The Pros And Cons For Consumers Of Ending Wireless Phone Subsidies

While many overseas wireless providers choose to not subsidize customers’ new phone purchases in exchange for locking the consumer into a contract, it’s still the prevailing model among three of the four major wireless companies here in the U.S., with T-Mobile the sole provider offering only non-contract plans (sort of). But with AT&T recently dipping its toes into the water to encourage customers to buy their own phones, the market may be in for a major change.

We’ve argued for years that wireless companies should do away entirely with phone subsidies, or at least do what AT&T is offering — dropping monthly rates for those who own their phones outright. But unlike those international wireless customers who are used to paying full price for their phones — often several times the subsidized cost to the consumer — it may get a bit ugly making the switch to unsubsidized phones here in the states.

DEVICE PRICES
A top of the line smartphone with a new two-year contract will currently run most wireless customers around $200, only about 1/3 of what they would pay for that phone without the subsidy.

If all the major wireless companies were to ditch subsidies, one would hope that device manufacturers would eventually drop their sticker prices on these devices in order to keep consumers buying phones. Many people have no problem paying a couple hundred bucks every two years and either re-upping with their current provider or trying out a new company, but will that level of turnover continue if these same consumers have to pay $650 when they want a new phone?

T-Mobile has tried to minimize the sting of those high prices by allowing customers to pay for their unsubsidized plans via monthly installments without financing charges. While that has the effect of making these phones more purchasable — the customer doesn’t need to go out of pocket for the full price right away — it does nothing to actually drop the price of the phones.

If the other providers follow T-Mobile’s lead and replace subsidies with installment plans — which wouldn’t shock us, as all of their recently launched early upgrade plans work this way — wireless manufacturers would still be able to charge sky-high prices to consumers, rather than being forced to compete against each other with lower prices. But, as I discuss below, that may be the price we have to pay.

INNOVATION & NEW PRODUCTS
Consumers’ rapid adoption of smartphone technology has spurred a remarkable level of innovation in what is still a relatively new technology. This has been aided by the ability to switch up to a new phone every 20-24 months, resulting in a continuous flow of improved-upon products. How would this be impacted by the removal of subsidies? Again, it will likely come down to how wireless companies get rid of the subsidies.

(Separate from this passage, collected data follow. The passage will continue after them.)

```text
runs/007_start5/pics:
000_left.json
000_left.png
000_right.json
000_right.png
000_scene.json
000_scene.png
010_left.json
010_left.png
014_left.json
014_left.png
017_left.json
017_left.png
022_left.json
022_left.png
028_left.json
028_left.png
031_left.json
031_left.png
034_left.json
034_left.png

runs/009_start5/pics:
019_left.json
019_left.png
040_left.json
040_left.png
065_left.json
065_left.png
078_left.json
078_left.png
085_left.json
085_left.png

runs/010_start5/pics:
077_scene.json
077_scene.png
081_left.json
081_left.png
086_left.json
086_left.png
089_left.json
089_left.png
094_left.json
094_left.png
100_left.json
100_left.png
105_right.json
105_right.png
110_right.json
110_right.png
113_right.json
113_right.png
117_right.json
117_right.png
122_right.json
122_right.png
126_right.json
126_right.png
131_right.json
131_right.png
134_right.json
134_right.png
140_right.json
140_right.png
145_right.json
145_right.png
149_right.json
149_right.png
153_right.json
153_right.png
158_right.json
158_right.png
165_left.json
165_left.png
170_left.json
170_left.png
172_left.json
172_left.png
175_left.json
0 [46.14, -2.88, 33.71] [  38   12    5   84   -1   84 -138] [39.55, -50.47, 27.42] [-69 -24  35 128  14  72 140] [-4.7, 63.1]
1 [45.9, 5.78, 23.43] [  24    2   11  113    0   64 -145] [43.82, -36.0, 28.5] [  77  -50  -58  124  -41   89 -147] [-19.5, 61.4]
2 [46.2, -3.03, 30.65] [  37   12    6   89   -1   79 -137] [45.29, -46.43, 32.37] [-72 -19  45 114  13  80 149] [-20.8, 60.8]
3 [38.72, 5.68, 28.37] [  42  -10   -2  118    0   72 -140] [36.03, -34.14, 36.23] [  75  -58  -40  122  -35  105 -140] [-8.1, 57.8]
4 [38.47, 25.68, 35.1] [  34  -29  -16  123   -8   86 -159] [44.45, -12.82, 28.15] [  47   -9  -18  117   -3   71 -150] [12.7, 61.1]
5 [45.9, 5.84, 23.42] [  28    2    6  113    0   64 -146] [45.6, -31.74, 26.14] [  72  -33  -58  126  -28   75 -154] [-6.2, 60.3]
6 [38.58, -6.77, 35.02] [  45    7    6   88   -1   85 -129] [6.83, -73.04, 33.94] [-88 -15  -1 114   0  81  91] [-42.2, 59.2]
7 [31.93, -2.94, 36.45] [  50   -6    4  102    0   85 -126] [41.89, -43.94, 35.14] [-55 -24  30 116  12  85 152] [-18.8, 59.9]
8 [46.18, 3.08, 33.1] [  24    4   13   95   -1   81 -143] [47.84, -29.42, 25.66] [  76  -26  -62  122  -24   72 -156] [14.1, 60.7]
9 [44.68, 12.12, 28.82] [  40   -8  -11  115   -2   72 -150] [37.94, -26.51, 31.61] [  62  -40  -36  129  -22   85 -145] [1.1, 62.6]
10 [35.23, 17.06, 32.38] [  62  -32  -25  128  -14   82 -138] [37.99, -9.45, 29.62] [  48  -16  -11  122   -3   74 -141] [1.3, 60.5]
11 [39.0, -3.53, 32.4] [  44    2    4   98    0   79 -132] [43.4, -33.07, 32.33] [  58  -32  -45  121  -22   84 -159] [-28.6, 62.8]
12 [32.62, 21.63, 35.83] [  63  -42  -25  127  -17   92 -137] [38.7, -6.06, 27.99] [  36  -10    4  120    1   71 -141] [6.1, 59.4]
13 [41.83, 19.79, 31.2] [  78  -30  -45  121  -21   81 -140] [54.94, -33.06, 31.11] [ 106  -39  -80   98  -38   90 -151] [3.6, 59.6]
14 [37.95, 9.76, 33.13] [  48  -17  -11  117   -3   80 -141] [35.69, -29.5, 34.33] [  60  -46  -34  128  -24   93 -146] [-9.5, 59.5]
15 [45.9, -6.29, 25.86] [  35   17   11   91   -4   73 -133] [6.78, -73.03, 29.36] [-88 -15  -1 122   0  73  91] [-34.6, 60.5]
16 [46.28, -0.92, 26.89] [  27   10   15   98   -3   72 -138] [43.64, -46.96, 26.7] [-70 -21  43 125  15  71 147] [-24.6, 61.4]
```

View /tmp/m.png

While just removing them outright and forcing consumers to pay full-price right away for a phone would like result in better price competition, it may also stanch the flow of new products. If someone suddenly finds out that the new version of the phone they’ve been using for two years will suddenly cost him 3-5 times what he paid, and he’s got to pay the whole price up front, he may delay making that purchase or switch to a cheaper option.

If that device is available to purchase through an installment plan, however, the high sticker price won’t be as much of a put-off, and he may very well be willing to re-up those installment payments on the next phone after 24 months. If so, then the turnover of devices may remain relatively unchanged.

WIRELESS RATES
One of the main reasons to push for the end of subsidies is that it should result in lower wireless subscription rates for consumers. T-Mobile dropped its rates to reflect the lack of subsidized devices and AT&T’s rates are now $15/month lower for people who own their phones.

While lower rates are always welcome, consumers need to be wary of wireless providers using these lower rates as an excuse to slowly raise prices back to where they were before. Sure, the provider drops rates $15 bucks now, but that will gradually increase over time, and many consumers won’t notice or put up too much of a fuss because the rates will still be less than they are currently paying.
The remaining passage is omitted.